Israeli reports about massive problems facing Hamas have a similar effect, according to Kam. Israeli military speakers have for days been reporting that their generals in the field have observed scores of demoralized Hamas fighters deserting. The claim can't be confirmed -- but it definitely affects morale. It strengthens the Israeli population's will to continue; and in the Gaza Strip, where Israeli media is the main source of information, this message raises questions about whether Hamas may, in fact, be on its last legs.
"Messages like these may or may not be true, but they definitely achieve one desired result," says Kam. "They undermine the confidence and certitude of Hamas."
Hamas fights back with its own bag of tricks
The Islamists in the Gaza Strip have likewise employed the power of suggestion during this war, now almost three weeks old. Hamas has repeatedly released messages claiming that they have captured or killed Israeli soldiers. Translated into Hebrew, these announcements, are then inserted into the radio traffic in the Israeli-controlled parts of the Gaza Strip. Even if the messages are later disproved, they initially undermine the morale of soldiers in the field, according to Kam.
Hamas has instrumentalized the Israeli soldier Gilad Shalit in a similar manner. Shalit has been in capitivity in the Gaza Strip for more than two and a half years -- his fate is of interest to the entire nation. Indeed, one of the goals of the current offensive is that of bringing Shalit home -- an it is one which the majority of the population supports wholeheartedly.
At the start of the Israeli offensive, Hamas claimed that Shalit had been wounded by Israeli fire. The message was clear: If Israel wanted to see Shalit return alive, it should stop the war. Then, last Sunday, the Gaza Islamists claimed that Schalit's health was no longer important. "He may be wounded or he may be fine. This question is no longer of any interest to us," said Hamas politburo member Mussa Abu Marsuk, thereby raising frenzied concern throughout Israel about the young man's wellbeing.
Israel takes the cake
Even Hamas threats fired off at Israel over the past months seem to have been well-considered. "Shortly before the end of the cease-fire, Hamas started boasting that it had countless surprises awaiting Israeli troops, should they advance," says Kam. Threats that no soldier would ever leave the Gaza Strip alive were supposed to keep Israel at bay.
The threats, of course, were not ultimately successful in preventing an Israeli ground incursion. Still, says Kam, they raised fears of booby-traps, fighters hidden inside tunnel systems and further Hamas attempts to capture Israeli soldiers. "The IDF would certainly have been careful anyway, but Hamas's pre-war propaganda caused them to be doubly careful," says Kam.
Still, the most effective propaganda campaign in this war has certainly been waged by Israel.

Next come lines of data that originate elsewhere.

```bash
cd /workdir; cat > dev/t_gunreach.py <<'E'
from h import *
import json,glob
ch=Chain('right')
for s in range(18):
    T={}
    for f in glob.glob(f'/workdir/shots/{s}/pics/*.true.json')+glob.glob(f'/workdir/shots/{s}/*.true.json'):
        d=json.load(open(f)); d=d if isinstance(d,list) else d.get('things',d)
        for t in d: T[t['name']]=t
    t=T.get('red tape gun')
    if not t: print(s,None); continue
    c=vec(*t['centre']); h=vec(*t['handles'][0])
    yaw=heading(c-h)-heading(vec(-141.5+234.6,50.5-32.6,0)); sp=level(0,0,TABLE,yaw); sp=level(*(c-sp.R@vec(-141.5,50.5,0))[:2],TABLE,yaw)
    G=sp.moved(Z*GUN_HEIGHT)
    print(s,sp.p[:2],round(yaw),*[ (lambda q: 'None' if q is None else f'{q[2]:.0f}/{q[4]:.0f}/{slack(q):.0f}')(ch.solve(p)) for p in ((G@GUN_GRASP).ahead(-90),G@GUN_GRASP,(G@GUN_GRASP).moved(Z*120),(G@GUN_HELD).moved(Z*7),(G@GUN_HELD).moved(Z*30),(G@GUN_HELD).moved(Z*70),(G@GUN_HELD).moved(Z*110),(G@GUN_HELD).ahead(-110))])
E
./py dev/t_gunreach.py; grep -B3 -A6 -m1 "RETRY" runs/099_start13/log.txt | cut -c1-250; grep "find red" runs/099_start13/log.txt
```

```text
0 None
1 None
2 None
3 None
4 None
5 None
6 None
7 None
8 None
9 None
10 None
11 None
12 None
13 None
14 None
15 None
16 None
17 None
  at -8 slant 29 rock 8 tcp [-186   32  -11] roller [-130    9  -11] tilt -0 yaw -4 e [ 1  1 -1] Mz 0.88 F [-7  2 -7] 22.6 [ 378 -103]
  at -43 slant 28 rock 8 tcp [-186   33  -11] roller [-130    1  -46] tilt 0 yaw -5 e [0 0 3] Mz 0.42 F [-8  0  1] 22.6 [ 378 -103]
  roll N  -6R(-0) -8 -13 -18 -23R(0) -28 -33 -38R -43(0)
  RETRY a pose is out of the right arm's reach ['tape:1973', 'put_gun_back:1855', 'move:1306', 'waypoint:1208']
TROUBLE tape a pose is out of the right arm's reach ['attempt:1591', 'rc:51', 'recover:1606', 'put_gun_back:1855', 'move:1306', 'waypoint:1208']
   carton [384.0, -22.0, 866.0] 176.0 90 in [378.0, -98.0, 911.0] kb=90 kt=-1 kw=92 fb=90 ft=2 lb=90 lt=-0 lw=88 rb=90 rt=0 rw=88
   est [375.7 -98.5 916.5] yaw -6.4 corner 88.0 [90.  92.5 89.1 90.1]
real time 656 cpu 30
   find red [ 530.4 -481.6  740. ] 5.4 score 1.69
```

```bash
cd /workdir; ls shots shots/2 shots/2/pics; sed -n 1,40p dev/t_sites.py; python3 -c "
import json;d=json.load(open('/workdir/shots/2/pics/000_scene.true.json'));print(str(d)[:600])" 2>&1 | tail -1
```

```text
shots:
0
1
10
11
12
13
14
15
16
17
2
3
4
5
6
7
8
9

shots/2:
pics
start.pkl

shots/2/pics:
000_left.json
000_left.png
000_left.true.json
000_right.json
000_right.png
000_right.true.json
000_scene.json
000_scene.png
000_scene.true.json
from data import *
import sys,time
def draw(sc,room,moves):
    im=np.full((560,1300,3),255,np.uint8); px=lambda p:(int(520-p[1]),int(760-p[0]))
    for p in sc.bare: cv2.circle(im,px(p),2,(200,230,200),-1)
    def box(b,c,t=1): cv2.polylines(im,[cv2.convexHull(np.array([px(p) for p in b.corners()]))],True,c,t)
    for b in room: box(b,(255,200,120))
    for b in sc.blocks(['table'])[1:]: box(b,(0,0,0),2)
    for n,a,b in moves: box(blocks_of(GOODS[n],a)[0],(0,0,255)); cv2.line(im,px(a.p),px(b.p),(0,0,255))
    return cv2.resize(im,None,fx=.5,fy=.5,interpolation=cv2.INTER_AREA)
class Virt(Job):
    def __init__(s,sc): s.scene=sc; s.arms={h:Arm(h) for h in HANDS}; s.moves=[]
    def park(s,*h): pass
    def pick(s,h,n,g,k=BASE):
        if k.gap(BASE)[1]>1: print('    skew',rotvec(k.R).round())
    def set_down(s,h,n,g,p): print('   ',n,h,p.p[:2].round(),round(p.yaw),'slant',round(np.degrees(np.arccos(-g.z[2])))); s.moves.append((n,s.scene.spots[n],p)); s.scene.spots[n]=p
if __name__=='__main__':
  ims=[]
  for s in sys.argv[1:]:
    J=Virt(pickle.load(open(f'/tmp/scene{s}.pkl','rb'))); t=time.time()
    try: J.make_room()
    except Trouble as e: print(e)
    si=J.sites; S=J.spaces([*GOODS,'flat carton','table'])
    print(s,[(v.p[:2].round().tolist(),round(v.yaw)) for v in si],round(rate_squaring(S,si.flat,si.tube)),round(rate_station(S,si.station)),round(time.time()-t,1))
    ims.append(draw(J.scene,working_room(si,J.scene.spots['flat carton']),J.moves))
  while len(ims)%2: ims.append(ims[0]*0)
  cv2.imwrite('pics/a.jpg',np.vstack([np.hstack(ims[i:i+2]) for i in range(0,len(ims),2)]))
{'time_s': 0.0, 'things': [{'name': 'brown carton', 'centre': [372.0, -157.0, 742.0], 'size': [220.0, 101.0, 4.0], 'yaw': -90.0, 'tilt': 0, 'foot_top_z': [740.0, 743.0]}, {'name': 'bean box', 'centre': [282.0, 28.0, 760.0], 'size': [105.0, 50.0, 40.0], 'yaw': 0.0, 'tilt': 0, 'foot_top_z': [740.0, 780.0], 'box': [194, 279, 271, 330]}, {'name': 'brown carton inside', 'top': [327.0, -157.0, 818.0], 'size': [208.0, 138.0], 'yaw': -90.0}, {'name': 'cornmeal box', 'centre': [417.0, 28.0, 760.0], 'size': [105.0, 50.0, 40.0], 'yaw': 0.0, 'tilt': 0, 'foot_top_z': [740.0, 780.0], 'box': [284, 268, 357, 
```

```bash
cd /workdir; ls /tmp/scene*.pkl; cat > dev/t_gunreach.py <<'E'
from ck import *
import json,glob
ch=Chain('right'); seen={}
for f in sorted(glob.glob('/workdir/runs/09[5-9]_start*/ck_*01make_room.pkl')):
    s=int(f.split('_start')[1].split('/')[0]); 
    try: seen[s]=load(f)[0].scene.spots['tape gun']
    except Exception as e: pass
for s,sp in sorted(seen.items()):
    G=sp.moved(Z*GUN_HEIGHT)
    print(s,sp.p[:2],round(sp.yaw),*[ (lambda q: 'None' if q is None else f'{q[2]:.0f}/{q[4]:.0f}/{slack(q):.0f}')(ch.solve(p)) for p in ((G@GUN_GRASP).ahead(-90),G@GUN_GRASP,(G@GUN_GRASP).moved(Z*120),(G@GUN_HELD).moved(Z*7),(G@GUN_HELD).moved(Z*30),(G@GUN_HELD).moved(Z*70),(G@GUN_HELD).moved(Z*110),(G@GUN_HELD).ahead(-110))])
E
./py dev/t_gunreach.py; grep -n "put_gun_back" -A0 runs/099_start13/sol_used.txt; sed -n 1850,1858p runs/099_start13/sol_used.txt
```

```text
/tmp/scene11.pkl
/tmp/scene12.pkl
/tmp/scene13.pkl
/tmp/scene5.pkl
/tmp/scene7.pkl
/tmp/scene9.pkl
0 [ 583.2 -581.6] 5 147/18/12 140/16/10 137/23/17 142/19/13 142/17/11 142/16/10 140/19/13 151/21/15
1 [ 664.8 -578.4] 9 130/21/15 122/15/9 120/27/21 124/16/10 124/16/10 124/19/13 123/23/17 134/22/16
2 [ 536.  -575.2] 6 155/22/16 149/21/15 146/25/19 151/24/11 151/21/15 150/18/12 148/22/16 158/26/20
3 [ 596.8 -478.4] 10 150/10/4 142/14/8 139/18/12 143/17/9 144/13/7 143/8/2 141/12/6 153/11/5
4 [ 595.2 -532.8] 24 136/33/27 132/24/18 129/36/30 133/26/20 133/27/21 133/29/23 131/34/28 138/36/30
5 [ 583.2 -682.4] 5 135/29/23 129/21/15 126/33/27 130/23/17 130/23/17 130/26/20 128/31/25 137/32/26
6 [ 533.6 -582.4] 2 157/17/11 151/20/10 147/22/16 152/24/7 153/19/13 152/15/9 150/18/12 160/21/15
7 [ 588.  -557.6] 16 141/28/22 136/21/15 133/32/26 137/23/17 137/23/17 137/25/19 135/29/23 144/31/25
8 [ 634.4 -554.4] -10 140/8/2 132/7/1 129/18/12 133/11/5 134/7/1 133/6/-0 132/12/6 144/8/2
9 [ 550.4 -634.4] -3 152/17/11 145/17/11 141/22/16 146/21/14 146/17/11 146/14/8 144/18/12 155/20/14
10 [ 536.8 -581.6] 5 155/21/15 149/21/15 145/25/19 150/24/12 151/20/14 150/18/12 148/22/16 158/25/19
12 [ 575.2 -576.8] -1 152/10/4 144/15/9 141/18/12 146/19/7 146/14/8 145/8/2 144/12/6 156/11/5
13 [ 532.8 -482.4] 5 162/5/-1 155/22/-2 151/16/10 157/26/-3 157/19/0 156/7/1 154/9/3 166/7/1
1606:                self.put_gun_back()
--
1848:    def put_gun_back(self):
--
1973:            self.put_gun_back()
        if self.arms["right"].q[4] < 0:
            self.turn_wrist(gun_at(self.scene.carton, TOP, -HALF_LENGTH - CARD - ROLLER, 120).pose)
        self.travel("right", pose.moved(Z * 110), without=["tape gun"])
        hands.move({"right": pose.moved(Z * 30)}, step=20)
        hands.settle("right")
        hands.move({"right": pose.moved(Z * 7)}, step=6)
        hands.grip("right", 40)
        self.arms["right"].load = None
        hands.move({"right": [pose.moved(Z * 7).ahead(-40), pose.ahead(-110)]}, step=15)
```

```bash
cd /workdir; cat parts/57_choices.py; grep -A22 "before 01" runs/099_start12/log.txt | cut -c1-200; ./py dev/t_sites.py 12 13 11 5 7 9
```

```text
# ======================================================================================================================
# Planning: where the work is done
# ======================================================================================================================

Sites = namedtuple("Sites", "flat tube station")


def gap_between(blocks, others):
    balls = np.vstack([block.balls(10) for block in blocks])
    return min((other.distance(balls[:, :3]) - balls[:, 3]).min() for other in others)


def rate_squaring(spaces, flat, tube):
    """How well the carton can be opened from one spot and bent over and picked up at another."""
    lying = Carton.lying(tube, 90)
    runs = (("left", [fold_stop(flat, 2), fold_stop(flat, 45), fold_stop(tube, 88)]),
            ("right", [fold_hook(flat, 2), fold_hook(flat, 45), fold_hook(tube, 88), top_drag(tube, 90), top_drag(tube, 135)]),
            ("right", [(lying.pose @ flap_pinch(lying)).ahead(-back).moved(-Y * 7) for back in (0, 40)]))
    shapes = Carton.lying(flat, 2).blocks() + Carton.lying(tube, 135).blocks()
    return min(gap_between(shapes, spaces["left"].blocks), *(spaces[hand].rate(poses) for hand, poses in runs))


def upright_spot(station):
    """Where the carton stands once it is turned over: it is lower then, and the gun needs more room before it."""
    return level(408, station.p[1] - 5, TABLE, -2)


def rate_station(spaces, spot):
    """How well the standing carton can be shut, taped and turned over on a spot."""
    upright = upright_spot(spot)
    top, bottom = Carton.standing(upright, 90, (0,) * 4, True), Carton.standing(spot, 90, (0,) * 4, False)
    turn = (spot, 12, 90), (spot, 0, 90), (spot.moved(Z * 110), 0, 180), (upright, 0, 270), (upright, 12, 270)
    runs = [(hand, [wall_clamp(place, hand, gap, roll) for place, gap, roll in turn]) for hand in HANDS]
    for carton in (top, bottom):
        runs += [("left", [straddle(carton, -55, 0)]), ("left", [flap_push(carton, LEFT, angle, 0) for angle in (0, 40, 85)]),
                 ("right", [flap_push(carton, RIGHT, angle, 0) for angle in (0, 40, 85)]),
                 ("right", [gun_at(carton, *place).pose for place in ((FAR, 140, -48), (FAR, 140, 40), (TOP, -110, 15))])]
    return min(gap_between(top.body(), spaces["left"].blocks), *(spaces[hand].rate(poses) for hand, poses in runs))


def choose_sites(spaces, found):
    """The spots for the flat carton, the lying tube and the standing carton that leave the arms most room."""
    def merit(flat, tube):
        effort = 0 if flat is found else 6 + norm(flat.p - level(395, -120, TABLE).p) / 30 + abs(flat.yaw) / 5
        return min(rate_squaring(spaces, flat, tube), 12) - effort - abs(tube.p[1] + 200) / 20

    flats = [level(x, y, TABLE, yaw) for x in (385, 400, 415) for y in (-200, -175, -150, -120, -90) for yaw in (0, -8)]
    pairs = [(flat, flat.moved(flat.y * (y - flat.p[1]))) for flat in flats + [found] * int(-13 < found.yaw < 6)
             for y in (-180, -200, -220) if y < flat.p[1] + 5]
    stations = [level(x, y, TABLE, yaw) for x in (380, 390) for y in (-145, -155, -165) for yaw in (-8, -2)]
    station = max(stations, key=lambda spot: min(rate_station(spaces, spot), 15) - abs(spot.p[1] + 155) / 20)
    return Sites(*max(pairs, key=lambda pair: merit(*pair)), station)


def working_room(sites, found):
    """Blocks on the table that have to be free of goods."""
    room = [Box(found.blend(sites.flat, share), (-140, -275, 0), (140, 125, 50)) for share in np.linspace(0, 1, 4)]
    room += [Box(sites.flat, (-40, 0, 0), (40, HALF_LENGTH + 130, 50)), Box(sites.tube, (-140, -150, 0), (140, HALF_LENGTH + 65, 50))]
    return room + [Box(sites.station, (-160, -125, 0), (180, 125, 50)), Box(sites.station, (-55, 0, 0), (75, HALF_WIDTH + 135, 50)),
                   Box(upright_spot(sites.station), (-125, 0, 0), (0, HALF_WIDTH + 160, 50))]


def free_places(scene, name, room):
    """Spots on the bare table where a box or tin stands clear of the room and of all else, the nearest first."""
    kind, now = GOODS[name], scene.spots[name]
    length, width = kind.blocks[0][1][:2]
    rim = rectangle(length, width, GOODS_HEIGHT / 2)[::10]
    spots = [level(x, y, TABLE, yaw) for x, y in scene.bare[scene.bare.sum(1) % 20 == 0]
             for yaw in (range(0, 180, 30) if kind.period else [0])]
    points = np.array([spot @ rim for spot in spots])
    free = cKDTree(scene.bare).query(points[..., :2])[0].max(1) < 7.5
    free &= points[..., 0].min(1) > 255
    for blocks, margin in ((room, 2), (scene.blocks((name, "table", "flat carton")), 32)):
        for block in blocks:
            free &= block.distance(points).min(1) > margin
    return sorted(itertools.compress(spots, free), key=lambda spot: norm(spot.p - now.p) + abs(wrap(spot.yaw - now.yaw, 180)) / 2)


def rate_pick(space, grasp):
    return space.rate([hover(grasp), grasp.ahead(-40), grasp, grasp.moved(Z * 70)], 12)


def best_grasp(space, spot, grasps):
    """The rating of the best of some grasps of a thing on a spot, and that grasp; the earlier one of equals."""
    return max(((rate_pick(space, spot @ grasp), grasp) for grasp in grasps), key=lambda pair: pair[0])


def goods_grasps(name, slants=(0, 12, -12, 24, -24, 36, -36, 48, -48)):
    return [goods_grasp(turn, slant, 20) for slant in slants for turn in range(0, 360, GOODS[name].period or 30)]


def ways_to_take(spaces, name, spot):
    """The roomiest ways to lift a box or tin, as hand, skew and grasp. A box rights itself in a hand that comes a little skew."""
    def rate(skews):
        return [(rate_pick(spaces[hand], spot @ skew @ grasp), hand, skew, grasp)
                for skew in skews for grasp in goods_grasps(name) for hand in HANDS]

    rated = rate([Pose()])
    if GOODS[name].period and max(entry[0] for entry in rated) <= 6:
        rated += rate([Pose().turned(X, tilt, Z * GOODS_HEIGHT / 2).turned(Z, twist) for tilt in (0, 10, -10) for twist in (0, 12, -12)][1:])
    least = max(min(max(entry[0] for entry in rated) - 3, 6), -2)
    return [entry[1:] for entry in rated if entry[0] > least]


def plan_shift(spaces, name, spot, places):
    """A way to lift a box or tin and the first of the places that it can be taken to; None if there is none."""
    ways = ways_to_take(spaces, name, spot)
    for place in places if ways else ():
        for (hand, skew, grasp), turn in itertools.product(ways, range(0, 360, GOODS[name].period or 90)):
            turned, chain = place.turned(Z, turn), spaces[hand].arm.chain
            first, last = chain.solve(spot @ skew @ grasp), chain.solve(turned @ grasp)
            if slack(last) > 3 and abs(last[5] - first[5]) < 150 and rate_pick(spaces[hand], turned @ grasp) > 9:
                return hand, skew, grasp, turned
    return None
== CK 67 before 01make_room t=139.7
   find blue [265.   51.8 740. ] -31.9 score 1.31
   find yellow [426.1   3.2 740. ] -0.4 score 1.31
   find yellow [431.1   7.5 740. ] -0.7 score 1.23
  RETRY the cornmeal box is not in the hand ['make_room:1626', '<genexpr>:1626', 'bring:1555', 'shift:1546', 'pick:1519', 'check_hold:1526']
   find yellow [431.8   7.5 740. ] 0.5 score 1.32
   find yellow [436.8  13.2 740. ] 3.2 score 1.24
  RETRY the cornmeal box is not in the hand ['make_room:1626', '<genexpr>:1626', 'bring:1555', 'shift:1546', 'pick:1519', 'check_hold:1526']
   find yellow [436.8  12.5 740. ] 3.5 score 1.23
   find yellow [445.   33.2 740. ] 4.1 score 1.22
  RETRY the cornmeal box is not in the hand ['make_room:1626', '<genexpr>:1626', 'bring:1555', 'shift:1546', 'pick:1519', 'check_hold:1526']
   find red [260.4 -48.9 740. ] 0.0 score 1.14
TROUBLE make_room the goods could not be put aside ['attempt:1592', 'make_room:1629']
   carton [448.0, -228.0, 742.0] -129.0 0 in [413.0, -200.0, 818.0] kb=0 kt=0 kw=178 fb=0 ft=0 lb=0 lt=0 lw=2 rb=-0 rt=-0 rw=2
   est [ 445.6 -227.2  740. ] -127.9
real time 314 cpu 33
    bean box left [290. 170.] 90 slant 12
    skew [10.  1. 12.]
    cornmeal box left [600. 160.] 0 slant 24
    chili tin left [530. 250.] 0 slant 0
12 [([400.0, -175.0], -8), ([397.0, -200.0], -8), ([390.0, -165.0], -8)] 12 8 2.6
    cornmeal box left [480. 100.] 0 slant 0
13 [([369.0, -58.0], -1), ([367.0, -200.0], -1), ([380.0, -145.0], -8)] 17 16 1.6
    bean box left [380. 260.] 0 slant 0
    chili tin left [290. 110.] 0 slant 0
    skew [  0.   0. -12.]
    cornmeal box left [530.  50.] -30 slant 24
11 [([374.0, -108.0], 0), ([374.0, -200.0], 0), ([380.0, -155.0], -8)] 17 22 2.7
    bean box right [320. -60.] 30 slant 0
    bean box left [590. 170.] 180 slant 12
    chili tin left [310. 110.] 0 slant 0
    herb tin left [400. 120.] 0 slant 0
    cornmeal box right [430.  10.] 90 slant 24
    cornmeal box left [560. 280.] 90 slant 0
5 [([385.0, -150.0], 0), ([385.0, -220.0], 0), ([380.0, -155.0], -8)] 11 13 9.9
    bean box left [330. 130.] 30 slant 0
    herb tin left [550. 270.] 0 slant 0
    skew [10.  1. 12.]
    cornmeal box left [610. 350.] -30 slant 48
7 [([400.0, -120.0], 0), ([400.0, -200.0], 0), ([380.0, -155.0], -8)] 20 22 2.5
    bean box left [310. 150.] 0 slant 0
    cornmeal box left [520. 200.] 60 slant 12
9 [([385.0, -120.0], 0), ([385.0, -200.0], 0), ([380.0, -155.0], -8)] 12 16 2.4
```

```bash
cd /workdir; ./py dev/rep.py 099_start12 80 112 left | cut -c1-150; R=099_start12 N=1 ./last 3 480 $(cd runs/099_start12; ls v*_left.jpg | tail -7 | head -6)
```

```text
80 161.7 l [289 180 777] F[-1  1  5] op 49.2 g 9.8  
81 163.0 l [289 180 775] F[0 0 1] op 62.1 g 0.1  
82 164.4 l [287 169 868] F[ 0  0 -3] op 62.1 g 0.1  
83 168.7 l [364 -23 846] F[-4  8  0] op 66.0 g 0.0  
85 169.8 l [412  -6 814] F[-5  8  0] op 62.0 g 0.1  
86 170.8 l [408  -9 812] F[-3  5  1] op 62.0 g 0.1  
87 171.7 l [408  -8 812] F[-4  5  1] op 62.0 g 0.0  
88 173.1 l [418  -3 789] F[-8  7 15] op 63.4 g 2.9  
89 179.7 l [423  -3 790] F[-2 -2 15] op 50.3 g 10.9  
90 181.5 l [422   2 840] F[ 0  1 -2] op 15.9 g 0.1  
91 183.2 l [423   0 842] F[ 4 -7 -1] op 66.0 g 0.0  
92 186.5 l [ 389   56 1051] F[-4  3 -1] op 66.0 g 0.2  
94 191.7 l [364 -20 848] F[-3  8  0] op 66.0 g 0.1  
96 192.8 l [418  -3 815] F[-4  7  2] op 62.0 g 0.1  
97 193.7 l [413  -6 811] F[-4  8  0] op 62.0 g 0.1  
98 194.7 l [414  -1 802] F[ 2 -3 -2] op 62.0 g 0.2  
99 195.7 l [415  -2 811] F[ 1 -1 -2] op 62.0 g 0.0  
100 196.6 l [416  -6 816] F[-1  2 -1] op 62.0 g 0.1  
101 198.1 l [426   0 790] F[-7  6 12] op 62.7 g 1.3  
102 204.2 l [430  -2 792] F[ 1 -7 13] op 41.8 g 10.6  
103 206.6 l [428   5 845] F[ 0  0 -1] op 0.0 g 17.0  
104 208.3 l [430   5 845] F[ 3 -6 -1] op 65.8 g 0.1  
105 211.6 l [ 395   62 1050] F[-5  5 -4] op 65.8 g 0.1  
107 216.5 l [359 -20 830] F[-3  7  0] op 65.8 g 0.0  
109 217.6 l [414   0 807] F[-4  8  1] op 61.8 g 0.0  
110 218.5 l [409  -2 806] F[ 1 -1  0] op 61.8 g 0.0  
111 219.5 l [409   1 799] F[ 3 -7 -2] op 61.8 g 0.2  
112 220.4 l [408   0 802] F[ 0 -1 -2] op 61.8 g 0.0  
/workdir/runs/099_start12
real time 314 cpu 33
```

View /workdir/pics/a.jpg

On Dec. 26, when war between Israel and Hamas already seemed unavoidable, Jerusalem called for a 48-hour cease-fire. The government claimed it wanted to consider all possible political solutions. In order to give Hamas a sense of security, Israeli Defense Minister Ehud Barak even appeared in a satirical broadcast on Dec. 26 -- by which point the decision to attack on the morning of Dec. 27 was 24-hours old. An unsuspecting Hamas considered itself safe. On the morning of Dec. 27, men met in offices and barracks and dozens of policemen gathered at a defense ceremony. At that point, nearly 60 Israeli fighter jets were already in the air, headed for battle.